Normaal gesproken is de overlevingskans van de gameten groter als het gaat om inwendige bevruchting. Dit is zo omdat de zygote beschermd is in het lichaam van de voorloper.
Externe bemesting
Externe bemesting is wat er gebeurt in het aquatisch milieu. Het proces is anders dan het vorige type omdat er in dit geval geen rechtstreeks contact tussen de ouders is.
In dit mechanisme geven de paren, dat wil zeggen, het mannetje en het vrouwtje, tegelijkertijd hun eitjes en sperma in het water af. Op deze manier is het daar waar de fusie tussen de gameten plaatsvindt.
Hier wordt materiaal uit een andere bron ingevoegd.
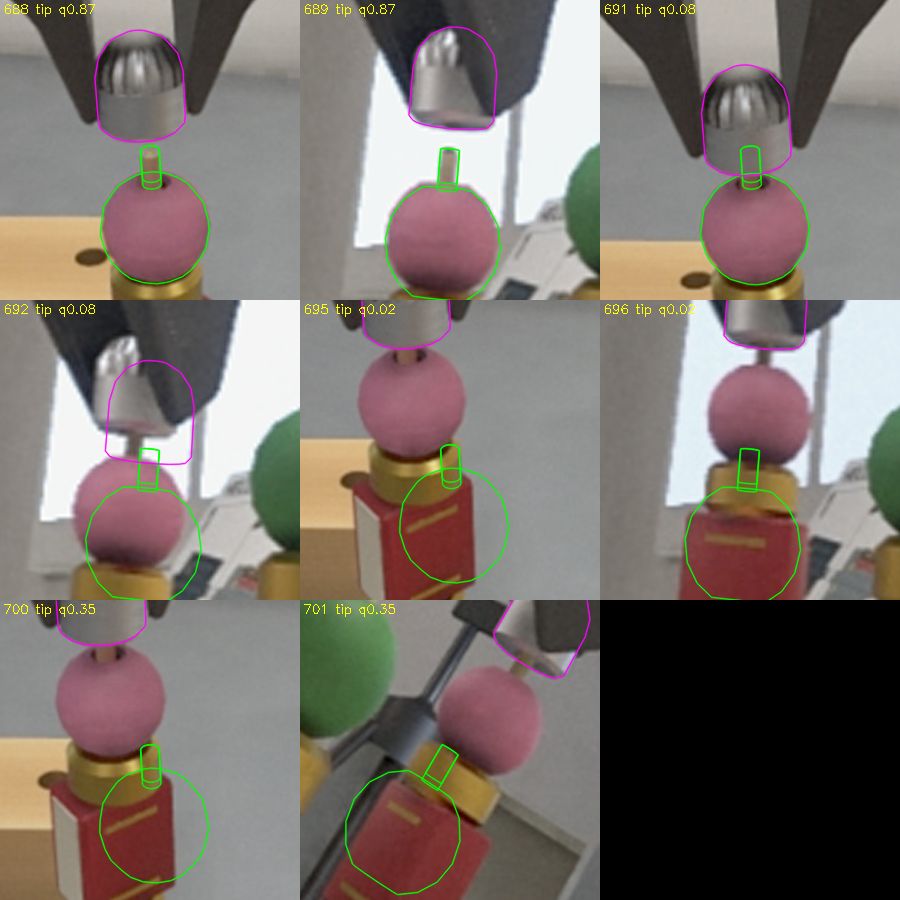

In het algemeen blijkt het vloeibare medium zeer gunstig te zijn voor het overleven van de gameten en in het bijzonder voor de verplaatsing van het sperma. In dit geval moeten de releasetijden van de gameten samenvallen.
Dit komt omdat hun levensduur erg kort is. Dit is echter een probleem dat organismen oplossen door bepaalde gedragspatronen te implementeren die bekend staan als seksuele verkering.
Aan de andere kant is het belangrijk om in gedachten te houden dat gameten meestal gevoelig zijn voor veranderingen in temperatuur, pH 2 en roofdieren.
Dit betekent dat uw overlevingspercentage niet erg hoog is. Daarom geven dieren die externe bemesting gebruiken om die reden een groot aantal gameten vrij op het moment van reproductie. Dit gedrag verhoogt uw kans op levensonderhoud.
In grote lijnen is dit het type bemestingskenmerk van aquatische ongewervelde dieren, evenals vissen.
referenties
- Medel, R. (niet gedateerd). Voortplanting en embryonale ontwikkeling. Maturita de Biología. Teruggeplaatst van unellez.edu.ve.
- García, N; García, G. (niet gedateerd). Biologie II. Fascicle 5. Reproductie bij dieren. Hersteld van conevyt.org.mx.